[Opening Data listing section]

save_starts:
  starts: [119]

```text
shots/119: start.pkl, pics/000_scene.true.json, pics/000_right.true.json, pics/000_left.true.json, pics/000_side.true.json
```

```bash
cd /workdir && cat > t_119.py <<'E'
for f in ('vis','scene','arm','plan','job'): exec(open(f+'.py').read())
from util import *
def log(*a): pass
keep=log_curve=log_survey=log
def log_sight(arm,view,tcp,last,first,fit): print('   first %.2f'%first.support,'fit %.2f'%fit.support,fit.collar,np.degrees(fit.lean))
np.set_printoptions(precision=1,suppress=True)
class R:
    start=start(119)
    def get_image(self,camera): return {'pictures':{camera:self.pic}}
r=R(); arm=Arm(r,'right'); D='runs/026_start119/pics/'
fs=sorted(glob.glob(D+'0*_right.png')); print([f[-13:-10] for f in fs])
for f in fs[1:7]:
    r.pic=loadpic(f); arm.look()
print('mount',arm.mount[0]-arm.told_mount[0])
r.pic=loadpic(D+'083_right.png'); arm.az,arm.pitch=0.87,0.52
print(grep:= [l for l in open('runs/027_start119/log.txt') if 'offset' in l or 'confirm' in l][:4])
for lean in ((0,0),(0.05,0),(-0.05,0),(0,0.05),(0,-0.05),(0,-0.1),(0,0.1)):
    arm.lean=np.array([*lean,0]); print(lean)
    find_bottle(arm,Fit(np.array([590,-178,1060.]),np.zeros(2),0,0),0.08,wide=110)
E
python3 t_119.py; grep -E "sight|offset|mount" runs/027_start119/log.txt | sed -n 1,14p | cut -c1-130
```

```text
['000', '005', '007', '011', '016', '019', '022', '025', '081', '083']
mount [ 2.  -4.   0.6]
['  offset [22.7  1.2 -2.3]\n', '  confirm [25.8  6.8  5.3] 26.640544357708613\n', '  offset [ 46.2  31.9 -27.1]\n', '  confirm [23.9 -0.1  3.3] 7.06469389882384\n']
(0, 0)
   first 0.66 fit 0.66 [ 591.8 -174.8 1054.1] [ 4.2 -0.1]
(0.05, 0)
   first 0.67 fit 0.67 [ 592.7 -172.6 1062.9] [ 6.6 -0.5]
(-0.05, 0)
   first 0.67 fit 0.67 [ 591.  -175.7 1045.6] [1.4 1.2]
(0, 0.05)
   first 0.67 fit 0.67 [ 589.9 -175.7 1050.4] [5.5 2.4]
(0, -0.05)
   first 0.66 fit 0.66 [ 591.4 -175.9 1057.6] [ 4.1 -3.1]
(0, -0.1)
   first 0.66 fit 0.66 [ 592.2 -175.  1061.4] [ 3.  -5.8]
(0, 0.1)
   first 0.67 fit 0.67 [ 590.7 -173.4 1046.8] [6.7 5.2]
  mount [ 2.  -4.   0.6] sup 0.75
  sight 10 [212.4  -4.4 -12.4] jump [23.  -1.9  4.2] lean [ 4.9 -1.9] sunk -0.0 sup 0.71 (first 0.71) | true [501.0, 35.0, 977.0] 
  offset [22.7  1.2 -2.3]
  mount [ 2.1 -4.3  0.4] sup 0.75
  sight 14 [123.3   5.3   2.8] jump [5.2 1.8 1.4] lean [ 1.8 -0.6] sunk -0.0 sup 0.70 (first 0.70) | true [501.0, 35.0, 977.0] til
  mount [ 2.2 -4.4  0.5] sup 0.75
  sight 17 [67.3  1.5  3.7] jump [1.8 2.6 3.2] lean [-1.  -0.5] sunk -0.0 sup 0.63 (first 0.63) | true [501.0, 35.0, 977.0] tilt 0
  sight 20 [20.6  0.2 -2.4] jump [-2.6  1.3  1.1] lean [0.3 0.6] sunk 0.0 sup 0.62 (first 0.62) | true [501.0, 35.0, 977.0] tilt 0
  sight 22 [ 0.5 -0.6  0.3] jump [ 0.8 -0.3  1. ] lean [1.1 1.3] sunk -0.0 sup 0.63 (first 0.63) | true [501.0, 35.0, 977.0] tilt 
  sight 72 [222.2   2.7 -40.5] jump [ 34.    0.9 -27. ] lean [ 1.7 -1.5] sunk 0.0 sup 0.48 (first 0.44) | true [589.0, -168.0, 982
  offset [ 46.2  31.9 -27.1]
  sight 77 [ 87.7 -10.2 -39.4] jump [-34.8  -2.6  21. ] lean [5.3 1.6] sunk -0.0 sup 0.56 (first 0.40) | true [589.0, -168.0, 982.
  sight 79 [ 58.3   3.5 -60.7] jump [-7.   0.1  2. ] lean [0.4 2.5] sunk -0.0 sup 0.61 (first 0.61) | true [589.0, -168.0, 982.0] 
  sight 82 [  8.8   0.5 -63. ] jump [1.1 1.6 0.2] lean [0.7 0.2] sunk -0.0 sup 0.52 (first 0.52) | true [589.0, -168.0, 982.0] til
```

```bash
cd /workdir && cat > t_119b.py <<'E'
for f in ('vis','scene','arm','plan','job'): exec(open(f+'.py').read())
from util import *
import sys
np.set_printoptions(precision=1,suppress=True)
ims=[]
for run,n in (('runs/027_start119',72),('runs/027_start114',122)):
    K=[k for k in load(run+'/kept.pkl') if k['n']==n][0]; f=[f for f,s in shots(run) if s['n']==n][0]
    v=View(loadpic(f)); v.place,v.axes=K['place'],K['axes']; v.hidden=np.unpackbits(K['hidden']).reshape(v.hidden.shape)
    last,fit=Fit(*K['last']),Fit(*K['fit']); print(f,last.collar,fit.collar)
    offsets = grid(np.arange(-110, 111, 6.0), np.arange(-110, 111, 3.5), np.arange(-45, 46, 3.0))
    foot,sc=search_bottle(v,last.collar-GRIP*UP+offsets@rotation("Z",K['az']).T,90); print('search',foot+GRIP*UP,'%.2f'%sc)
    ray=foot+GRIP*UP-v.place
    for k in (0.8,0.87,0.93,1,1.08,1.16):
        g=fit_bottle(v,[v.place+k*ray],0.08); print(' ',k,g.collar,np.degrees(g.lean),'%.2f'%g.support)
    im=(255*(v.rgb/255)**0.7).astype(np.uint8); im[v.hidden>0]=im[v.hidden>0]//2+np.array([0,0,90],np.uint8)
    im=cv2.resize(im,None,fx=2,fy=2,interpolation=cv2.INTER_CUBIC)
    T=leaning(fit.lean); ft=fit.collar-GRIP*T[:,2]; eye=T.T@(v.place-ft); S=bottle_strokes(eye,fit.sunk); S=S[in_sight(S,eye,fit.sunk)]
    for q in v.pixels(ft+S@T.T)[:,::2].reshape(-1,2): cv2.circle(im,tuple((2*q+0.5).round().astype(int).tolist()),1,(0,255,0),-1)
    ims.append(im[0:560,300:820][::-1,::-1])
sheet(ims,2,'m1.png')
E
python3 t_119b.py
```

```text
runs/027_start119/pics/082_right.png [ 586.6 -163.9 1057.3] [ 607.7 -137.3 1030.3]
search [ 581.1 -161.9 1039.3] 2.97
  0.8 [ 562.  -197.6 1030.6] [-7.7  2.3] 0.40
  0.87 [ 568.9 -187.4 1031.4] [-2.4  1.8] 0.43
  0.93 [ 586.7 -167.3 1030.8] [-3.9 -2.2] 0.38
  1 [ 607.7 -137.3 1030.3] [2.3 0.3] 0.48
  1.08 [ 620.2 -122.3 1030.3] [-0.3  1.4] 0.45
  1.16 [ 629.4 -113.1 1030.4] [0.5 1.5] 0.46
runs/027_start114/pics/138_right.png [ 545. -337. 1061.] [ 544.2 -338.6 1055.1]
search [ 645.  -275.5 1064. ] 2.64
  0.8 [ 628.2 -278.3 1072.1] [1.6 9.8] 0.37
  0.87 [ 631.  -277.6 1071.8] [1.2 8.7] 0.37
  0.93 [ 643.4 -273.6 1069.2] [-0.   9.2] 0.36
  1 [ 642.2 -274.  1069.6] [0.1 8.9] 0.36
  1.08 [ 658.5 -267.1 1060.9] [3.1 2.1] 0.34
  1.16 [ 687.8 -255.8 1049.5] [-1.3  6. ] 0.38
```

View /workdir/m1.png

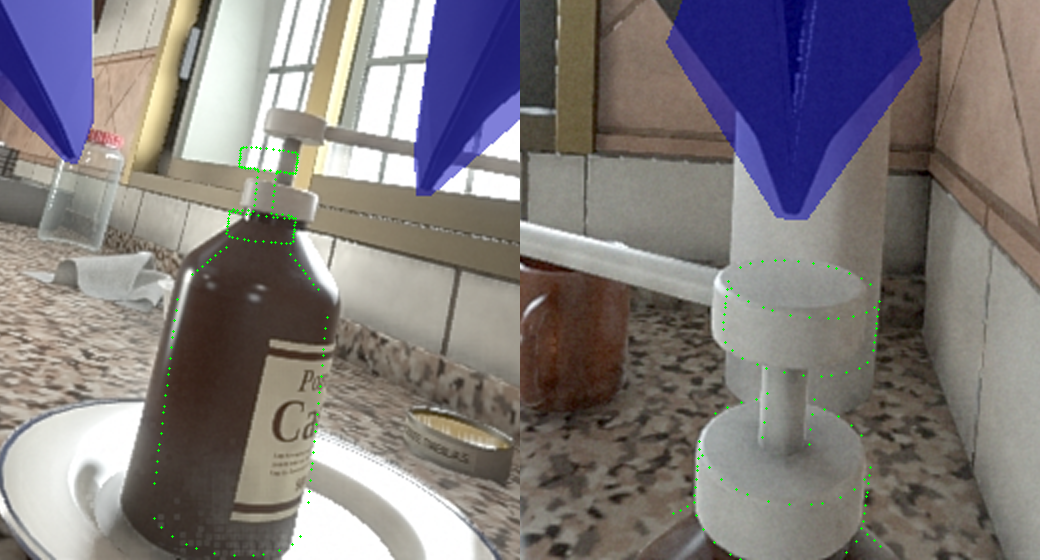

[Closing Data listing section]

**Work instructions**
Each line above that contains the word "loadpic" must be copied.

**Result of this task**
    r.pic=loadpic(f); arm.look()
r.pic=loadpic(D+'083_right.png'); arm.az,arm.pitch=0.87,0.52
    v=View(loadpic(f)); v.place,v.axes=K['place'],K['axes']; v.hidden=np.unpackbits(K['hidden']).reshape(v.hidden.shape)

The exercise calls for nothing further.